Снижение заработных плат сопровождалось систематическим снижением налогов и социальных требований к бизнесу. Считалось, что это привлечет мобильный капитал из-за рубежа и будет способствовать росту деловой активности. «Один из аспектов глобализации состоял в том, что правительства стали соревноваться в снижении налогов и стандартов, ведя „гонки на спуск“, — пишет английский экономист Гарри Шатт (Harry Shutt). — Удивительным образом глобальный истеблишмент, — включающий тех, ради кого эта политика проводилась (большой бизнес и собственников капитала), — отказывался признавать, что подобный процесс сам себя подрывает, поскольку ведет к упадку общественных служб и благосостояния граждан. Еще более удивительно, что эти круги так и не смогли оценить, что эта политика вызовет распространение недобросовестной конкуренции и приведет к постепенному разрушению инфраструктуры»[1254]. Если крупные транспортные проекты по-прежнему осуществлялись государством, то делалось это за счет деградации второстепенных транспортных сетей, на которые не хватало денег. Это, в свою очередь, вело к упадку внутреннего рынка и деградации небольших провинциальных центров — процесс, наблюдавшийся не только в России и других периферийных странах, но и в Америке.
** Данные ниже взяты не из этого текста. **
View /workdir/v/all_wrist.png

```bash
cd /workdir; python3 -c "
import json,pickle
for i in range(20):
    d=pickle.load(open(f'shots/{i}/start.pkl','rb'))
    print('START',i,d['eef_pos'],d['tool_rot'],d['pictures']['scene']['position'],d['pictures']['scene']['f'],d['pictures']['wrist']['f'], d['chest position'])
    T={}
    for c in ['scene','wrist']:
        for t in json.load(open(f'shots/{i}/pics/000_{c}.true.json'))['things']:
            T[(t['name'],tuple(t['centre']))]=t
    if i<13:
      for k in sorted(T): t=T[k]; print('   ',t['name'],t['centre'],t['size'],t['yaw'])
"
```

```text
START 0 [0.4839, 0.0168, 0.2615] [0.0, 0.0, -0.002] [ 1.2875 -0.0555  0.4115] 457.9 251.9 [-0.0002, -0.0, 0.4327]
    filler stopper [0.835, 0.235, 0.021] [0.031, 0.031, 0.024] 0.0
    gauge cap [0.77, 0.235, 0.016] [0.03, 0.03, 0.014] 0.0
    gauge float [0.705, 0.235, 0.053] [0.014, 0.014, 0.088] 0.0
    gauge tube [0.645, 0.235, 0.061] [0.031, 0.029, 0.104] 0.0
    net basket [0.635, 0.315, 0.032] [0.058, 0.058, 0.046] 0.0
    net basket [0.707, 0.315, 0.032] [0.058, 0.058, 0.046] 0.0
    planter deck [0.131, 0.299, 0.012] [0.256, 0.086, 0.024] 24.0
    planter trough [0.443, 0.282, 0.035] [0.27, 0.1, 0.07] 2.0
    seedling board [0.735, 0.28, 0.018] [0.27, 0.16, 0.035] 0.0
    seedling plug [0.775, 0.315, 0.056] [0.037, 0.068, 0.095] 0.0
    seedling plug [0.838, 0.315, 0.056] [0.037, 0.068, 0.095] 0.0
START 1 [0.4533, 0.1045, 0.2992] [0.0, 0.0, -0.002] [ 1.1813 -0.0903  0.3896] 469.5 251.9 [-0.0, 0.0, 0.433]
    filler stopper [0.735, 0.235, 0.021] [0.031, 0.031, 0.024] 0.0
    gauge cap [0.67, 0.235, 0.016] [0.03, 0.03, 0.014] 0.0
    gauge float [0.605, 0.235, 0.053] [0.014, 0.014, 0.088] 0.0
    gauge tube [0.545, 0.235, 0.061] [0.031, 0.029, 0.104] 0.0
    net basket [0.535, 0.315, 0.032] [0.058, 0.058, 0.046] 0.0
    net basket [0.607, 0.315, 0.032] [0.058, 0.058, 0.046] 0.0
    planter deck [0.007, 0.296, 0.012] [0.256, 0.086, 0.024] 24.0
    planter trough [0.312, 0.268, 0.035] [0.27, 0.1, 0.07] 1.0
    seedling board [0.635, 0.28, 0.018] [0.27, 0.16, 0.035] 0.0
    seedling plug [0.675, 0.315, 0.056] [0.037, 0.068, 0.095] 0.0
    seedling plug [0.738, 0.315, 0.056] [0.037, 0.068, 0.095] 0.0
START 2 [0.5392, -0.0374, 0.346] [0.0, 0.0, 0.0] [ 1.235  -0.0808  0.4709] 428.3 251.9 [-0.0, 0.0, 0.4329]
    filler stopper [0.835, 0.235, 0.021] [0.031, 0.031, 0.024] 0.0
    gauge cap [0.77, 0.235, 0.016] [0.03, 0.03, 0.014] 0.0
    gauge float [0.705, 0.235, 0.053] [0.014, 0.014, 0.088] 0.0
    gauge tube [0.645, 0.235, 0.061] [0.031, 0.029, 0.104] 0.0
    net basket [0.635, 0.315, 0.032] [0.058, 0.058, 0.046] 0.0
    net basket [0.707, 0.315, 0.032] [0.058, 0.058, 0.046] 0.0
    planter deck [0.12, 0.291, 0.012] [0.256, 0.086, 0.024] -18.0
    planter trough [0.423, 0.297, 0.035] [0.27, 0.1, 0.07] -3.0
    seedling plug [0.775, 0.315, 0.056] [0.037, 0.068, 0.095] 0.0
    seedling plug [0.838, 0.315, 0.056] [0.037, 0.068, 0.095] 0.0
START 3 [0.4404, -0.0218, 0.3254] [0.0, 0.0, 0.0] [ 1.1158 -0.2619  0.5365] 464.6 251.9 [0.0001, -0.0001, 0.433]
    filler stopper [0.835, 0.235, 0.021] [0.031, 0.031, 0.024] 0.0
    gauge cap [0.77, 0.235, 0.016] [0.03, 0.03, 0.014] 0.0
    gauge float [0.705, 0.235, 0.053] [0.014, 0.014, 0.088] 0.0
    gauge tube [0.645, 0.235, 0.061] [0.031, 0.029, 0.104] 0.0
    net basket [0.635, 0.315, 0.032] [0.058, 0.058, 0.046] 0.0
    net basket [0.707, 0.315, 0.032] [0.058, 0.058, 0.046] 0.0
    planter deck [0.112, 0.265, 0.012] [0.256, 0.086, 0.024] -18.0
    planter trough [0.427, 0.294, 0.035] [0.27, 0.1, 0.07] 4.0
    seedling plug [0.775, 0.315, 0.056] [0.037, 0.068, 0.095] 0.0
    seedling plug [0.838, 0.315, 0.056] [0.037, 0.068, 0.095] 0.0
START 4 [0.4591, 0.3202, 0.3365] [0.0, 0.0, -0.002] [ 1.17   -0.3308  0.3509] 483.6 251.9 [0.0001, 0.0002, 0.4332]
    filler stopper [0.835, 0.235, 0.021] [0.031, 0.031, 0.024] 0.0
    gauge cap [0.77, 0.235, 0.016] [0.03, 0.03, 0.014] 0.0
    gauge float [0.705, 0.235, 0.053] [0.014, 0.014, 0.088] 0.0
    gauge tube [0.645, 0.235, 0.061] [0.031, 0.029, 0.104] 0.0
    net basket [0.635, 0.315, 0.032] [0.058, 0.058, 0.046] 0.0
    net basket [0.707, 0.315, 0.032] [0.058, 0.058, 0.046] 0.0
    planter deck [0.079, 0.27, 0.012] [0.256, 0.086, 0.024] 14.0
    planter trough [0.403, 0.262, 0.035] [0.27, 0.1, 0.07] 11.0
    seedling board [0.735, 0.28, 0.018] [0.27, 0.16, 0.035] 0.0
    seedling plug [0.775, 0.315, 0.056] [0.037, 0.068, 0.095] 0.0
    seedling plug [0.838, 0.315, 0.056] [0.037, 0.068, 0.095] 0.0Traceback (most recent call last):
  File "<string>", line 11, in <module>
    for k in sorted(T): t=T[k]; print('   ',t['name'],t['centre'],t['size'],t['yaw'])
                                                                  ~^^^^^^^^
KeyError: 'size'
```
Как отмечает Хейко Патомяки, начиная со второй половины 1970-х годов Бреттон-Вудская система «постепенно превращалась в неолиберальный мировой порядок»[1255]. Ее структуры — Международный валютный фонд, Всемирный банк и созданная несколько позднее Всемирная торговая организация — из структур, организованных для регулирования глобальной экономики, превращаются в агентства, повсеместно навязывающие своим партнерам политику дерегулирования. Приватизация, дерегулирование и коммерциализация всех сфер жизни стали лозунгом дня. Вьетнам и Китай, сохранившие коммунистическую вывеску, выставили на продажу свои гигантские трудовые ресурсы[1256]. Дисциплинированная рабочая сила, контролируемая жестким репрессивным аппаратом, созданная за счет государства инфраструктура, — все это предопределило стремительный рост экономики Китая, который превратился в «мастерскую мира», не достигнув при этом господствующего положения в мировой капиталистической иерархии. Основные центры накопления капитала и рычаги, приводящие в движение мировую экономику, оставались достоянием западных стран.